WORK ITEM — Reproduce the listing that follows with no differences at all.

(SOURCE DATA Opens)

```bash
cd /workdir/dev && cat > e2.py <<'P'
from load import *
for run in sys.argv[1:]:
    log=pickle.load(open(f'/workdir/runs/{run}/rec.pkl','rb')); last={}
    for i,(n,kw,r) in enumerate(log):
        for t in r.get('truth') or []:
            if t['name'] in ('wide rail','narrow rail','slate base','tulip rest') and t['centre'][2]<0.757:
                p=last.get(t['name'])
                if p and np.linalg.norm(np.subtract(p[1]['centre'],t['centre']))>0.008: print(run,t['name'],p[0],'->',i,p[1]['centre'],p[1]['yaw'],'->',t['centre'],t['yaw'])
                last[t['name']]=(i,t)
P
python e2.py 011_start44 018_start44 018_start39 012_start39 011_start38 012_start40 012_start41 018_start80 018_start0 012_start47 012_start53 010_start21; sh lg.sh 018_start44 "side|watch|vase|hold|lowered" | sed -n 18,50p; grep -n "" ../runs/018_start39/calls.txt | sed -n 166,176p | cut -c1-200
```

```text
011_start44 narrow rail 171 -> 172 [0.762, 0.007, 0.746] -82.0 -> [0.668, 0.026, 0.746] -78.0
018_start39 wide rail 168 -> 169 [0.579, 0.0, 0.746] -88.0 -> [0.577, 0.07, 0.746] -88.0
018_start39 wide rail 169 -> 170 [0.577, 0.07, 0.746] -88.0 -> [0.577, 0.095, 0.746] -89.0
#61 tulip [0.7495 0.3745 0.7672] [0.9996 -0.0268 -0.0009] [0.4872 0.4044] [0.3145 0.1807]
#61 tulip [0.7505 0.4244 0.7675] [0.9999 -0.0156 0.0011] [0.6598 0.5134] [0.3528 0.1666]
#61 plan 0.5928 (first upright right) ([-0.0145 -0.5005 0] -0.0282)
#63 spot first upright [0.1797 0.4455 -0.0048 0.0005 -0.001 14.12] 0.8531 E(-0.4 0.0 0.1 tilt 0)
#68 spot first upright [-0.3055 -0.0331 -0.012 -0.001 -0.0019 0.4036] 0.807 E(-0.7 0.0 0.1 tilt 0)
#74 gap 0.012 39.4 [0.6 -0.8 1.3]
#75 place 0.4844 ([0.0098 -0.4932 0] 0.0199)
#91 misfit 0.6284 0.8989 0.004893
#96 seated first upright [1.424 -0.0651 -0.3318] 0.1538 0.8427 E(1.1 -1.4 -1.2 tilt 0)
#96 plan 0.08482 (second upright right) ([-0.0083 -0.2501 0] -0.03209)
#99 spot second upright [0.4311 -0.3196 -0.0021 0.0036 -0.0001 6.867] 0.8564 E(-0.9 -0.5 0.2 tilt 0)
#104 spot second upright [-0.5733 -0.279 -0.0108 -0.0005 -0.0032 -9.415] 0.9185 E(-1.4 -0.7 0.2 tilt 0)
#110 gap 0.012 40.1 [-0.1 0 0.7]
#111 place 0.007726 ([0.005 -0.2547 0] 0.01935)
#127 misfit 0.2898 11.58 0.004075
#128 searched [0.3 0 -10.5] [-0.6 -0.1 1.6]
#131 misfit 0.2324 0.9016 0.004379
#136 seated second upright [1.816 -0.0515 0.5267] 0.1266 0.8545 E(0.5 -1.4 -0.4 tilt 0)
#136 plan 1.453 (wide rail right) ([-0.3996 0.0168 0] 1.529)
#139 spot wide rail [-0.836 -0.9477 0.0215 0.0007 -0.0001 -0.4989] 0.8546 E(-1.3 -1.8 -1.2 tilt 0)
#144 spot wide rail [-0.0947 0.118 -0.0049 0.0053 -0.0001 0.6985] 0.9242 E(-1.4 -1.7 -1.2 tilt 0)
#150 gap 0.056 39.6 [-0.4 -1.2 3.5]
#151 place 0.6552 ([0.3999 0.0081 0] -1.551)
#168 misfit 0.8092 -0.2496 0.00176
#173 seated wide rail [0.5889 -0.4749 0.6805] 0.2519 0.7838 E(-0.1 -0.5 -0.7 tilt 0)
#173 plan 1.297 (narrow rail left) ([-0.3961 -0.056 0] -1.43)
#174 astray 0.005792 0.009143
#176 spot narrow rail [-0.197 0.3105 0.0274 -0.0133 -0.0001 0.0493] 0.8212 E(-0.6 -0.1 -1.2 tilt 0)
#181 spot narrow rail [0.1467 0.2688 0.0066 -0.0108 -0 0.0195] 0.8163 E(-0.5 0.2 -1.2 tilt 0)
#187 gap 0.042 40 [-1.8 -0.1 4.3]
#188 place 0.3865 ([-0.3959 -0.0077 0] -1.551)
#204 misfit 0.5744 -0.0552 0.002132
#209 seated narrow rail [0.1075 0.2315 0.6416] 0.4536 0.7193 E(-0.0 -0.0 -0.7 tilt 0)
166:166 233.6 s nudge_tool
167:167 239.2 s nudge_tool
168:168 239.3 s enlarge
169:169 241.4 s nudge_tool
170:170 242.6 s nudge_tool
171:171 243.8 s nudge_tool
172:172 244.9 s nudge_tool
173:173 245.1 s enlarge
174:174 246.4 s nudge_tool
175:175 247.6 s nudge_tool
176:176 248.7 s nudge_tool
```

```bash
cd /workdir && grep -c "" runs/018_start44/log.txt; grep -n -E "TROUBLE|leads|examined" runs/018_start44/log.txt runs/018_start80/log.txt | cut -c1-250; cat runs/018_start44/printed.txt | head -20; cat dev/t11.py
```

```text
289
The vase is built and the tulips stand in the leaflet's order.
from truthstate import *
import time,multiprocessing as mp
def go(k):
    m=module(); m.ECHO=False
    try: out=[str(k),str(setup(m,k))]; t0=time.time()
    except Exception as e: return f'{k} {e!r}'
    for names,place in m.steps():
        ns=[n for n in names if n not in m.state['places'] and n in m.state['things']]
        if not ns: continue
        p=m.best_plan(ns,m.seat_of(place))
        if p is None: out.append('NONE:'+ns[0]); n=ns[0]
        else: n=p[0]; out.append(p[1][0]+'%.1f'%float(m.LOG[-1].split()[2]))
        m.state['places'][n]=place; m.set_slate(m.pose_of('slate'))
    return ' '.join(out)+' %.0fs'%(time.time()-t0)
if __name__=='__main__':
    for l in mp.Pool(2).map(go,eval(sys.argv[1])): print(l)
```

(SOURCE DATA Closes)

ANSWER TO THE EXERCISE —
```bash
cd /workdir/dev && cat > e2.py <<'P'
from load import *
for run in sys.argv[1:]:
    log=pickle.load(open(f'/workdir/runs/{run}/rec.pkl','rb')); last={}
    for i,(n,kw,r) in enumerate(log):
        for t in r.get('truth') or []:
            if t['name'] in ('wide rail','narrow rail','slate base','tulip rest') and t['centre'][2]<0.757:
                p=last.get(t['name'])
                if p and np.linalg.norm(np.subtract(p[1]['centre'],t['centre']))>0.008: print(run,t['name'],p[0],'->',i,p[1]['centre'],p[1]['yaw'],'->',t['centre'],t['yaw'])
                last[t['name']]=(i,t)
P
python e2.py 011_start44 018_start44 018_start39 012_start39 011_start38 012_start40 012_start41 018_start80 018_start0 012_start47 012_start53 010_start21; sh lg.sh 018_start44 "side|watch|vase|hold|lowered" | sed -n 18,50p; grep -n "" ../runs/018_start39/calls.txt | sed -n 166,176p | cut -c1-200
```

```text
011_start44 narrow rail 171 -> 172 [0.762, 0.007, 0.746] -82.0 -> [0.668, 0.026, 0.746] -78.0
018_start39 wide rail 168 -> 169 [0.579, 0.0, 0.746] -88.0 -> [0.577, 0.07, 0.746] -88.0
018_start39 wide rail 169 -> 170 [0.577, 0.07, 0.746] -88.0 -> [0.577, 0.095, 0.746] -89.0
#61 tulip [0.7495 0.3745 0.7672] [0.9996 -0.0268 -0.0009] [0.4872 0.4044] [0.3145 0.1807]
#61 tulip [0.7505 0.4244 0.7675] [0.9999 -0.0156 0.0011] [0.6598 0.5134] [0.3528 0.1666]
#61 plan 0.5928 (first upright right) ([-0.0145 -0.5005 0] -0.0282)
#63 spot first upright [0.1797 0.4455 -0.0048 0.0005 -0.001 14.12] 0.8531 E(-0.4 0.0 0.1 tilt 0)
#68 spot first upright [-0.3055 -0.0331 -0.012 -0.001 -0.0019 0.4036] 0.807 E(-0.7 0.0 0.1 tilt 0)
#74 gap 0.012 39.4 [0.6 -0.8 1.3]
#75 place 0.4844 ([0.0098 -0.4932 0] 0.0199)
#91 misfit 0.6284 0.8989 0.004893
#96 seated first upright [1.424 -0.0651 -0.3318] 0.1538 0.8427 E(1.1 -1.4 -1.2 tilt 0)
#96 plan 0.08482 (second upright right) ([-0.0083 -0.2501 0] -0.03209)
#99 spot second upright [0.4311 -0.3196 -0.0021 0.0036 -0.0001 6.867] 0.8564 E(-0.9 -0.5 0.2 tilt 0)
#104 spot second upright [-0.5733 -0.279 -0.0108 -0.0005 -0.0032 -9.415] 0.9185 E(-1.4 -0.7 0.2 tilt 0)
#110 gap 0.012 40.1 [-0.1 0 0.7]
#111 place 0.007726 ([0.005 -0.2547 0] 0.01935)
#127 misfit 0.2898 11.58 0.004075
#128 searched [0.3 0 -10.5] [-0.6 -0.1 1.6]
#131 misfit 0.2324 0.9016 0.004379
#136 seated second upright [1.816 -0.0515 0.5267] 0.1266 0.8545 E(0.5 -1.4 -0.4 tilt 0)
#136 plan 1.453 (wide rail right) ([-0.3996 0.0168 0] 1.529)
#139 spot wide rail [-0.836 -0.9477 0.0215 0.0007 -0.0001 -0.4989] 0.8546 E(-1.3 -1.8 -1.2 tilt 0)
#144 spot wide rail [-0.0947 0.118 -0.0049 0.0053 -0.0001 0.6985] 0.9242 E(-1.4 -1.7 -1.2 tilt 0)
#150 gap 0.056 39.6 [-0.4 -1.2 3.5]
#151 place 0.6552 ([0.3999 0.0081 0] -1.551)
#168 misfit 0.8092 -0.2496 0.00176
#173 seated wide rail [0.5889 -0.4749 0.6805] 0.2519 0.7838 E(-0.1 -0.5 -0.7 tilt 0)
#173 plan 1.297 (narrow rail left) ([-0.3961 -0.056 0] -1.43)
#174 astray 0.005792 0.009143
#176 spot narrow rail [-0.197 0.3105 0.0274 -0.0133 -0.0001 0.0493] 0.8212 E(-0.6 -0.1 -1.2 tilt 0)
#181 spot narrow rail [0.1467 0.2688 0.0066 -0.0108 -0 0.0195] 0.8163 E(-0.5 0.2 -1.2 tilt 0)
#187 gap 0.042 40 [-1.8 -0.1 4.3]
#188 place 0.3865 ([-0.3959 -0.0077 0] -1.551)
#204 misfit 0.5744 -0.0552 0.002132
#209 seated narrow rail [0.1075 0.2315 0.6416] 0.4536 0.7193 E(-0.0 -0.0 -0.7 tilt 0)
166:166 233.6 s nudge_tool
167:167 239.2 s nudge_tool
168:168 239.3 s enlarge
169:169 241.4 s nudge_tool
170:170 242.6 s nudge_tool
171:171 243.8 s nudge_tool
172:172 244.9 s nudge_tool
173:173 245.1 s enlarge
174:174 246.4 s nudge_tool
175:175 247.6 s nudge_tool
176:176 248.7 s nudge_tool
```

```bash
cd /workdir && grep -c "" runs/018_start44/log.txt; grep -n -E "TROUBLE|leads|examined" runs/018_start44/log.txt runs/018_start80/log.txt | cut -c1-250; cat runs/018_start44/printed.txt | head -20; cat dev/t11.py
```

```text
289
The vase is built and the tulips stand in the leaflet's order.
from truthstate import *
import time,multiprocessing as mp
def go(k):
    m=module(); m.ECHO=False
    try: out=[str(k),str(setup(m,k))]; t0=time.time()
    except Exception as e: return f'{k} {e!r}'
    for names,place in m.steps():
        ns=[n for n in names if n not in m.state['places'] and n in m.state['things']]
        if not ns: continue
        p=m.best_plan(ns,m.seat_of(place))
        if p is None: out.append('NONE:'+ns[0]); n=ns[0]
        else: n=p[0]; out.append(p[1][0]+'%.1f'%float(m.LOG[-1].split()[2]))
        m.state['places'][n]=place; m.set_slate(m.pose_of('slate'))
    return ' '.join(out)+' %.0fs'%(time.time()-t0)
if __name__=='__main__':
    for l in mp.Pool(2).map(go,eval(sys.argv[1])): print(l)
```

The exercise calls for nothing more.